Les trois failles qui font 80 % des dégâts
L'OWASP publie tous les quelques années son Top 10 des risques applicatifs, et depuis vingt ans les mêmes familles reviennent en tête : injections, broken access control, erreurs cryptographiques. Le principe de l'injection SQL tient en une ligne : des données utilisateur deviennent du code. Si vous collez directement la saisie d'un formulaire dans une requête, un visiteur qui tape ' OR '1'='1 dans un champ peut contourner votre authentification.
// Vulnérable : la saisie devient du SQL
const req = "SELECT * FROM users WHERE email = '" + email + "'";
// Sûr : la saisie reste une valeur, jamais interprétée
const req = "SELECT * FROM users WHERE email = $1";
await db.query(req, [email]);La défense est simple et systématique : des requêtes paramétrées, partout, sans exception.
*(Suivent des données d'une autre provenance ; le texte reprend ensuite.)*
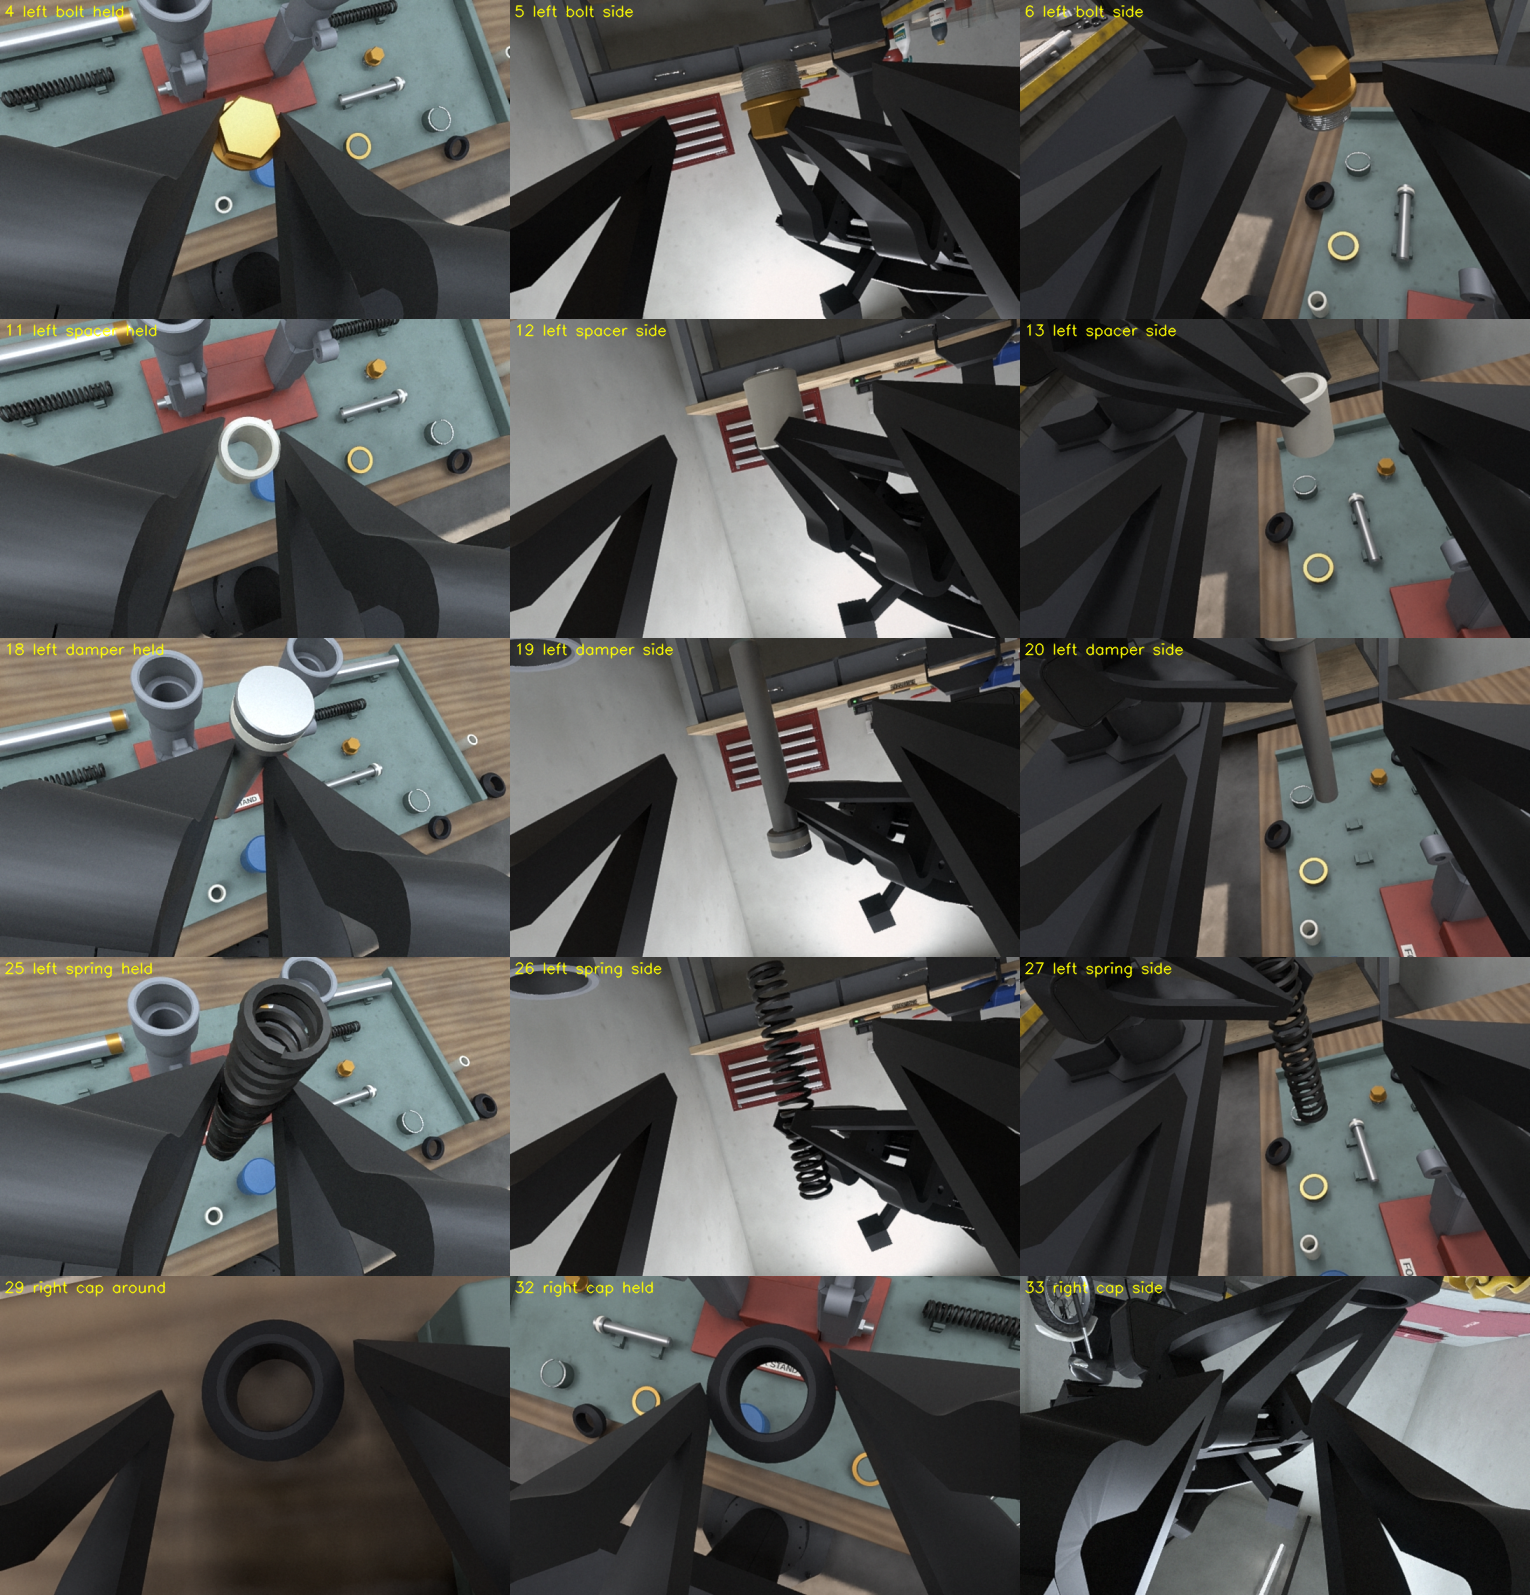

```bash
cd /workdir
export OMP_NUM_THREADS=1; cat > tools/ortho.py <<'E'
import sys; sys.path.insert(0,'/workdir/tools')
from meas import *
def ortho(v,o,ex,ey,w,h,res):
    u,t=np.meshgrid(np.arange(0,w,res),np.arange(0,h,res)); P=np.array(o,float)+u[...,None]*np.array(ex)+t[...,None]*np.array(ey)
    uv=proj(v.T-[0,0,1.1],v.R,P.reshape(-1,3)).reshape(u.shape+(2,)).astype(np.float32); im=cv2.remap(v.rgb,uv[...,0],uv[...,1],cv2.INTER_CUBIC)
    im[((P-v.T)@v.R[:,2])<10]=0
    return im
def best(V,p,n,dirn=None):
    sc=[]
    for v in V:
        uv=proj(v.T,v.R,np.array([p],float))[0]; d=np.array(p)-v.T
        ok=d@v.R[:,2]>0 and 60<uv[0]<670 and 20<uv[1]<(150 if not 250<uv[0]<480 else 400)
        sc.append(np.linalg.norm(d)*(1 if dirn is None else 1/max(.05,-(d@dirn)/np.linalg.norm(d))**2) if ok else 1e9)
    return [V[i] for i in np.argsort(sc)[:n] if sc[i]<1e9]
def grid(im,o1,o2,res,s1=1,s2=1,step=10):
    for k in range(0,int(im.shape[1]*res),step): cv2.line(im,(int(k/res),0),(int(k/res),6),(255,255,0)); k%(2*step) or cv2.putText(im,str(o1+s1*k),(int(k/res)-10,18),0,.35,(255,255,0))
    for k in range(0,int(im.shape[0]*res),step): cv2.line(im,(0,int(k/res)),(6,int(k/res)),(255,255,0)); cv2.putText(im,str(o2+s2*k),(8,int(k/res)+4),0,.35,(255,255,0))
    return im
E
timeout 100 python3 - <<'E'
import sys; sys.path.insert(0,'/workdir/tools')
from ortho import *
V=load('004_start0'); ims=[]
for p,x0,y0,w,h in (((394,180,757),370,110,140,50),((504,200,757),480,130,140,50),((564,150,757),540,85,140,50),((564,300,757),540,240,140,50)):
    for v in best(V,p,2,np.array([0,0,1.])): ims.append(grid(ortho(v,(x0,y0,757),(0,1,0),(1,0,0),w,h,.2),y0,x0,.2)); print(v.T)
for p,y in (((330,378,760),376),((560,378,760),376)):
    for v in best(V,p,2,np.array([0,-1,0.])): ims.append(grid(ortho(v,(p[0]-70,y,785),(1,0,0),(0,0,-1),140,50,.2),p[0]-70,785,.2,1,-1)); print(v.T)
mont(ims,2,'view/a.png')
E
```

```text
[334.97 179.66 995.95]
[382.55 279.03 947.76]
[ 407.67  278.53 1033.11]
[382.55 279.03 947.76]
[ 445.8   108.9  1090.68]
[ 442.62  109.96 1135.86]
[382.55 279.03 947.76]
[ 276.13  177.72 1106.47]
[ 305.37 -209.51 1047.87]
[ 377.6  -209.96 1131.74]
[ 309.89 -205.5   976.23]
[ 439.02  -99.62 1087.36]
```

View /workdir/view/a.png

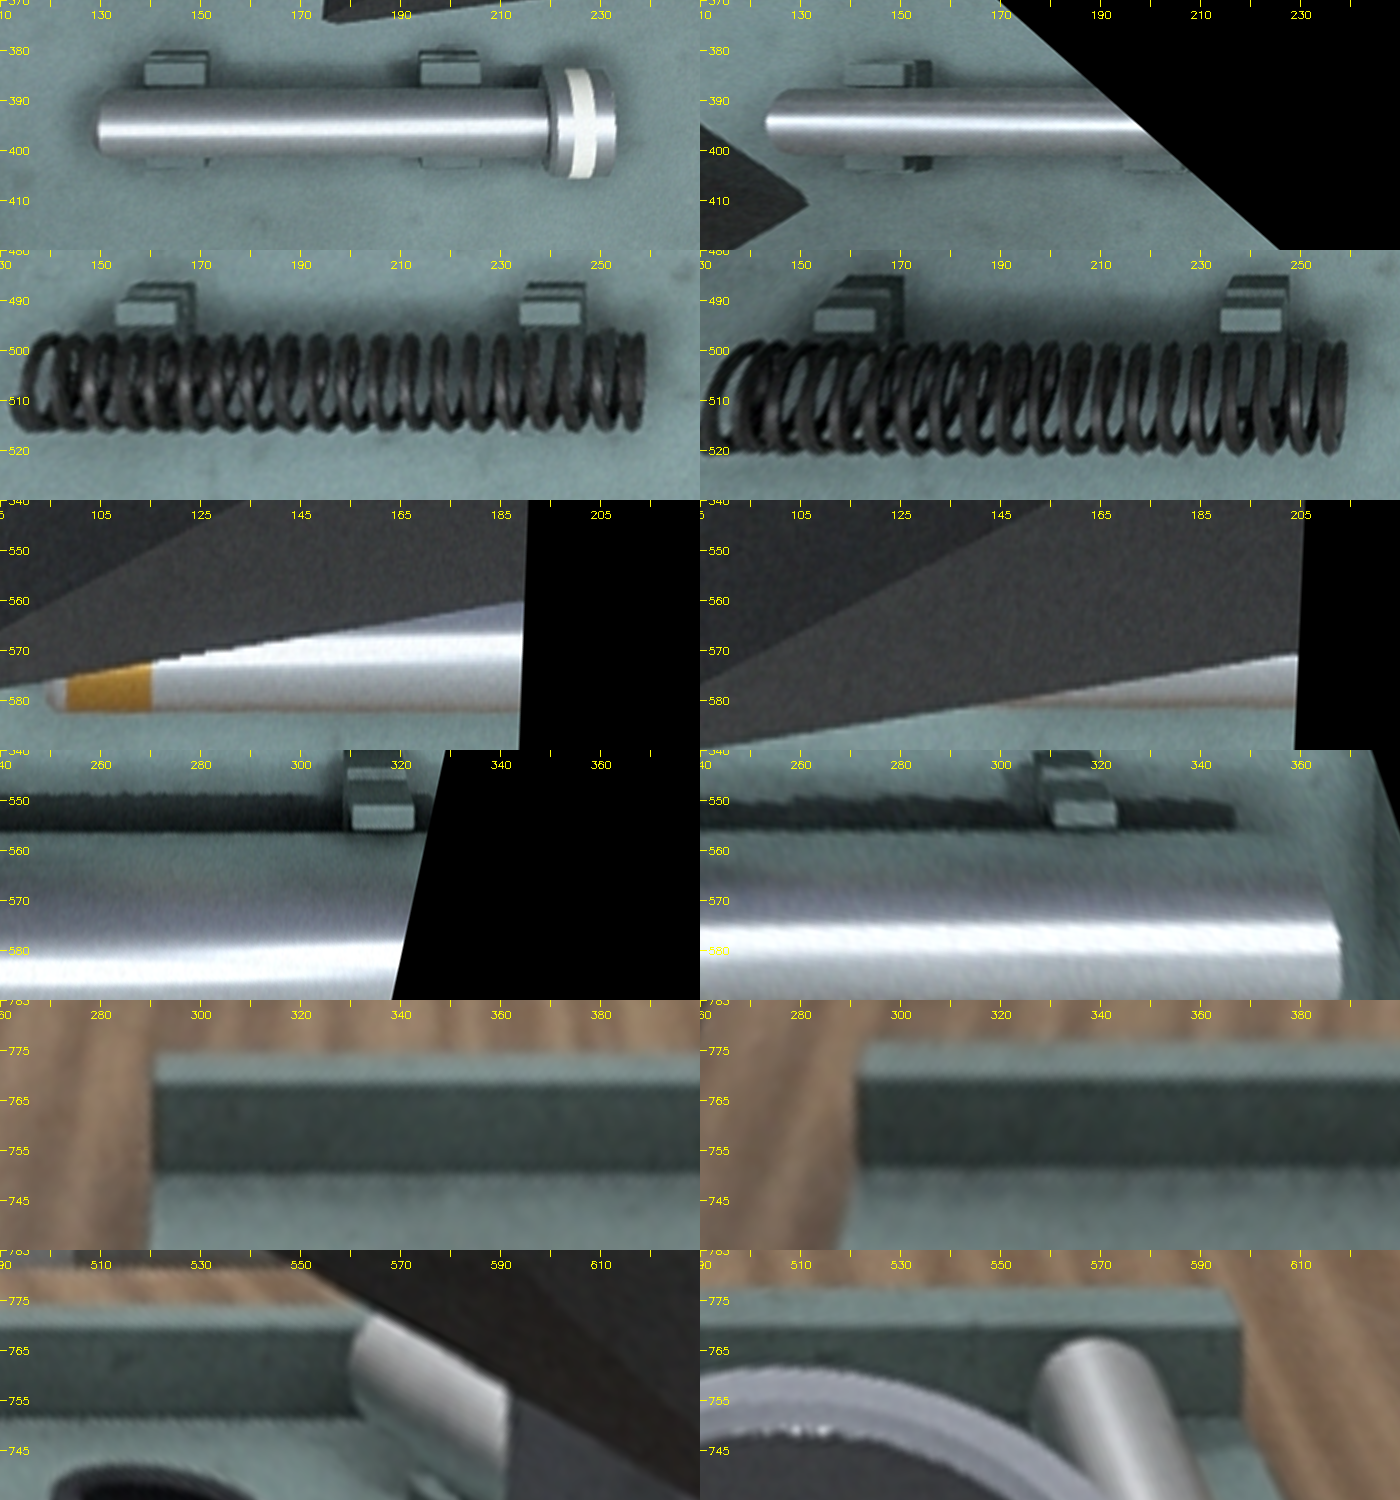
Toute bibliothèque sérieuse les propose, y compris quand la valeur doit apparaître dans un ORDER BY ou un nom de table (on liste alors les valeurs autorisées dans le code). Le guide de prévention OWASP dédié aux injections SQL détaille tous les cas, y compris les procédures stockées.
La XSS (Cross-Site Scripting) suit la même logique côté navigateur : un commentaire qui contient du JavaScript, affiché tel quel dans la page, s'exécute chez chaque visiteur. Un attaquant peut alors voler les cookies de session de vos utilisateurs, ou leur faire croire à un faux contenu légitime.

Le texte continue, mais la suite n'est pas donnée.